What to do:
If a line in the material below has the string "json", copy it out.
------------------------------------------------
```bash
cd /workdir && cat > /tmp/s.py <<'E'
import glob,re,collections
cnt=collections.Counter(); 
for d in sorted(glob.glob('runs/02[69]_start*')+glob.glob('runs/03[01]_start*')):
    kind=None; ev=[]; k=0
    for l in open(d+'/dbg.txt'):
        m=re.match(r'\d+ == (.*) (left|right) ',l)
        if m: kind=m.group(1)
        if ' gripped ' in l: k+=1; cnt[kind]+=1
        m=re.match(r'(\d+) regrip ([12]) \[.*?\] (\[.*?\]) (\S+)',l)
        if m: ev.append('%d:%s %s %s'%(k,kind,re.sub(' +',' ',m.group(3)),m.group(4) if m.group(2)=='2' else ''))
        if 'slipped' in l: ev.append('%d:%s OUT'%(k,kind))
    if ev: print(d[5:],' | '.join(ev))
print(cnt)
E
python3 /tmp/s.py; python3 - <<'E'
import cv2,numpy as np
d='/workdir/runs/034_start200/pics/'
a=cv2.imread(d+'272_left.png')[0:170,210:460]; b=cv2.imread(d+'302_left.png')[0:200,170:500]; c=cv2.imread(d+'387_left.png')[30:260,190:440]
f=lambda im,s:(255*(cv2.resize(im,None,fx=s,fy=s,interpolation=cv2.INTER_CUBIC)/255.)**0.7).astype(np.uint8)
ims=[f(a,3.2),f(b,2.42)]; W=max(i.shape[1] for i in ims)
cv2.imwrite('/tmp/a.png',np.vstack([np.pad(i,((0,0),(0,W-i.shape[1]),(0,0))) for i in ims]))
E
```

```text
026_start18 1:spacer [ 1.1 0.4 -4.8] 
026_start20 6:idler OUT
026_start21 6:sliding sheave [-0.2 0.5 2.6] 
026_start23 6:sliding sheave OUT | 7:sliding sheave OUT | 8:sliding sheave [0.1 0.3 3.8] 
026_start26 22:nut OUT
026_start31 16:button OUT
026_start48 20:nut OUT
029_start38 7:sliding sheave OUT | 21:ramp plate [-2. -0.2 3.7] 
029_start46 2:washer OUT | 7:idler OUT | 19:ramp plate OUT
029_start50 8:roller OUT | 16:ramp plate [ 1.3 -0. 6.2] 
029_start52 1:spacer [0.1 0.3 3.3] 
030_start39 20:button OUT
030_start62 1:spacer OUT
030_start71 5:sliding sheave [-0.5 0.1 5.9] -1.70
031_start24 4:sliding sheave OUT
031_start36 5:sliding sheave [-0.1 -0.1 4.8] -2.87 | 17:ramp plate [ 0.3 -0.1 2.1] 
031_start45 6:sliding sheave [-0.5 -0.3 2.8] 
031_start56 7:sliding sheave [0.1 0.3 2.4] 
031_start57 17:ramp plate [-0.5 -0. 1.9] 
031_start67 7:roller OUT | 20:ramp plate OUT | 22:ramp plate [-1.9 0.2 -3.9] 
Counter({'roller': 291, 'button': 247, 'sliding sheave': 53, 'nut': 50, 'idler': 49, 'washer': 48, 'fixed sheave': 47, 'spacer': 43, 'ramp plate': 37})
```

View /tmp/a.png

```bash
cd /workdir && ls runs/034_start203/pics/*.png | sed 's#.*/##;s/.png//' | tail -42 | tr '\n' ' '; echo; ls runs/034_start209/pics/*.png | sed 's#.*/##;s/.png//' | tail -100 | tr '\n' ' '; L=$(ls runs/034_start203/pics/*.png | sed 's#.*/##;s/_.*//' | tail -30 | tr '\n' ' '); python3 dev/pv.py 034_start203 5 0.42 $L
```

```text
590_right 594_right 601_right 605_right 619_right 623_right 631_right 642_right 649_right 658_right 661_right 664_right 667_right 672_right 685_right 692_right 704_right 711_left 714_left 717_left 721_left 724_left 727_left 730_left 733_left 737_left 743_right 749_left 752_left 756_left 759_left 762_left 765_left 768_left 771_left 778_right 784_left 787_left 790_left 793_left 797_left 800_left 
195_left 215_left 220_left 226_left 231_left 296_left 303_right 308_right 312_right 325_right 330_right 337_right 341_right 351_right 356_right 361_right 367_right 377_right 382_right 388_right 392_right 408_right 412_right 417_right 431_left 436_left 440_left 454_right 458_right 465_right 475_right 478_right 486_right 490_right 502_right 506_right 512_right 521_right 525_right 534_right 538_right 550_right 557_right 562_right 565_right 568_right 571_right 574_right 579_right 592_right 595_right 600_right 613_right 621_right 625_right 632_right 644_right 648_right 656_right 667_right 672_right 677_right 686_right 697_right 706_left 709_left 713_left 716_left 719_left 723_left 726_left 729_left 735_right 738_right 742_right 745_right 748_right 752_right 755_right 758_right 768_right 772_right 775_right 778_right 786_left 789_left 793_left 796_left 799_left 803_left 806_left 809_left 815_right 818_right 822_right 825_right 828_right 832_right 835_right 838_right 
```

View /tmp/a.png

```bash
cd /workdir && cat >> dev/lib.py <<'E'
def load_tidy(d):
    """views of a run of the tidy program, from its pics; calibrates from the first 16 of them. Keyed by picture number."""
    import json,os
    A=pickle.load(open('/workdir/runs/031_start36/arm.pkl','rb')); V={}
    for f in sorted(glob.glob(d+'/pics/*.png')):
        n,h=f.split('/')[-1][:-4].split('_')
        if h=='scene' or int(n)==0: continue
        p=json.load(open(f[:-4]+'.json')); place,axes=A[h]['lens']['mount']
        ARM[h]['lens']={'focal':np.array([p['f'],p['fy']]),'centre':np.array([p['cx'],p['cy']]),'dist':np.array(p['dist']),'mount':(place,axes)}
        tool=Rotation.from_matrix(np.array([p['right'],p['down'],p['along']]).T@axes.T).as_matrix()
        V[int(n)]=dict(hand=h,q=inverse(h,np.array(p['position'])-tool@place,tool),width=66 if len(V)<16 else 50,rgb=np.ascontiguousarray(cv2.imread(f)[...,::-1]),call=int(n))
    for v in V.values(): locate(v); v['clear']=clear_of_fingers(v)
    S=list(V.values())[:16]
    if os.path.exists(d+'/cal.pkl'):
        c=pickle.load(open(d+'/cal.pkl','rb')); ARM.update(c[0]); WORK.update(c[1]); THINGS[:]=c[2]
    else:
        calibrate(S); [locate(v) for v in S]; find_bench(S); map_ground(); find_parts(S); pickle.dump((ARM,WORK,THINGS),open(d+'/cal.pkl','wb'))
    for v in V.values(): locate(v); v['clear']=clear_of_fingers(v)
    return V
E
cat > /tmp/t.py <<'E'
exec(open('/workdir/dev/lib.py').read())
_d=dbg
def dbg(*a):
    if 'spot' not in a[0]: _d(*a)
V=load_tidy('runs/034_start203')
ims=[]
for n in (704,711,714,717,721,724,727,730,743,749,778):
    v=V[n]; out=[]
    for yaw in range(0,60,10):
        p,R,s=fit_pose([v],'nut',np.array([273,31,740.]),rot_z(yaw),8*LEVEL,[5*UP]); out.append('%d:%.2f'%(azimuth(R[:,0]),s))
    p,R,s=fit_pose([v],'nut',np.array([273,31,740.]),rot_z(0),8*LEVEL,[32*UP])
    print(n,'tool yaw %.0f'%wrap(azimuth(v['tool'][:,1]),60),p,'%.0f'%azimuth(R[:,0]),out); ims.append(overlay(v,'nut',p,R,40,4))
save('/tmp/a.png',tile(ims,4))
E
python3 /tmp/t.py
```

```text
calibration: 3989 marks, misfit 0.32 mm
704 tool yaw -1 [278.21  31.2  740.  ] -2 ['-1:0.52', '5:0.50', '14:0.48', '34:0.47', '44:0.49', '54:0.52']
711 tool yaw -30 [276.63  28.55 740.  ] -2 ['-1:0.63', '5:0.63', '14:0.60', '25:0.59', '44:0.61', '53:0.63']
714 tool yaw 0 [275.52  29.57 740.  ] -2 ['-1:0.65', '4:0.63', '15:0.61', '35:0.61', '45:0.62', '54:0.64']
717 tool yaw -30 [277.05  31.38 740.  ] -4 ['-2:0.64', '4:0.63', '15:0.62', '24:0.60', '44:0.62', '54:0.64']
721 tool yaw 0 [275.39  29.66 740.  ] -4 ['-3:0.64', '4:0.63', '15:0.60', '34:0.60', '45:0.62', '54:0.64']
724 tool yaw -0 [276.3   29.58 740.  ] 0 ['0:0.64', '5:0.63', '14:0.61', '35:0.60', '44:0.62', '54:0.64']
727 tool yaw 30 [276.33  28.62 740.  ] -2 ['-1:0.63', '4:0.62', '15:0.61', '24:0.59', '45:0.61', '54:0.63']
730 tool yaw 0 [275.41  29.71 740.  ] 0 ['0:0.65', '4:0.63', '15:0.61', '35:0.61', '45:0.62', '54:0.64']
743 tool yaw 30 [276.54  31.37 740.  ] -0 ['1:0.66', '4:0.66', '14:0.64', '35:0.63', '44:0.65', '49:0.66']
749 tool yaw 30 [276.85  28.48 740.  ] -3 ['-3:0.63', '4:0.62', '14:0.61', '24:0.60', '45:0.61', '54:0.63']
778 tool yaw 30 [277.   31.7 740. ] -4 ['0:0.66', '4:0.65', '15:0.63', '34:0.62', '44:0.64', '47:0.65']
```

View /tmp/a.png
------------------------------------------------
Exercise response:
    import json,os
        p=json.load(open(f[:-4]+'.json')); place,axes=A[h]['lens']['mount']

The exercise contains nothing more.